Wednesday, October 16, 2024

Another Story Behind A Story

Farr House as it still looked when I ate dinner there.
The Memoirist, a Medium publication that is new to me, just published my memoir Eating at Shirley
Farr's House
in which I write about very much enjoying a restaurant in a mansion I later learned was once owned by someone who might not have been happy about me being there.

Once again, there is an interesting story beyond the story in the story.

In the Beginning


This memoir began as an essay for the one graduate course I took more than twenty years ago, an essay writing course at the University of Connecticut taught by Sam Pickering. Now, Pickering is the author of a few books of essays, but you can't find much about him on-line. Given the little I know of him from that class, I am not surprised. He did not seem to be an Internet-embracing kind of guy. At that point, none of the historical material was in the essay. The essay was about a local rube (me) who managed to get into a wealthy person's house by way of the restaurant someone had opened in it after her death, enjoy the place, and then it became even more of a wealthy person's place, ruining my bliss.

The History Involved


To make a long story short(er), the history involved in this story relates to the eugenics movement in the early twentieth century. There were eugenics fans all over the U.S, and the world, since some draw a line between American eugenics and the Nazis. You don't need to know much to think, Gee whiz, don't these things sound kind of similar? The Nazi connection may be why I never heard of eugenics while I was in high school or college, where I was a history minor. Even though I was in Vermont, which definitely was definitely up to its neck in eugenics. Who wants to have been involved with something with possible Holocaust connections?

What Does Eugenics Have to Do with Me Eating Sticky Buns in a Mansion Turned Restaurant?

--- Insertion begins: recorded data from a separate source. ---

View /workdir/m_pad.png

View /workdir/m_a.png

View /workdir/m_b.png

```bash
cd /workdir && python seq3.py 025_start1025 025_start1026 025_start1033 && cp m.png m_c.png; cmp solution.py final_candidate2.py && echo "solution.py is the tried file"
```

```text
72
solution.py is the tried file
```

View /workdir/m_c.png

Well, it turns out the Shirley Farr of My Dinner at Shirley Farr's was active in Vermont's eugenics movement. How active, you ask? Go ahead, ask. She funded what was known as the Vermont Eugenics Survey for eleven years. She spent between fifty and sixty thousand dollars on it back in the nineteen twenties and thirties when fifty to sixty thousand dollars was real money. 

This survey studied a number of generations of families someone had identified as having issues a society didn't want to encourage, issues eugenicists believed were genetic and could be stopped  immediately if these people weren't allowed to reproduce. A number of these families happened to be poor, happened to be Abenakis, or happened to be French Canadian. 

Because, you know, nothing goes wrong in white anglo saxon Protestant families. Absolutely nothing.

Now, I didn't learn anything about the eugenics movement and Shirley Farr until I decided to look her up on-line either while I was writing the original essay or thereafter. And even then, it took a while for me, a second-generation American on my father's French-Canadian side to go, "Wait. Gail. Isn't it odd you were eating dinner in that woman's house? And you took your kids there?"

Still More to the Story!!!


So that was going on in my head, off and on, over the last twenty years. But I did nothing with it because I had books to write that wouldn't sell and humor writing to get started on.

Then earlier this year I decided to start cleaning my massive professional files. My plan was to save anything I thought I could still do something with and toss the rest. I didn't get far, because I found some undergraduate writing that I used for a humor piece and this graduate material about Shirley Farr.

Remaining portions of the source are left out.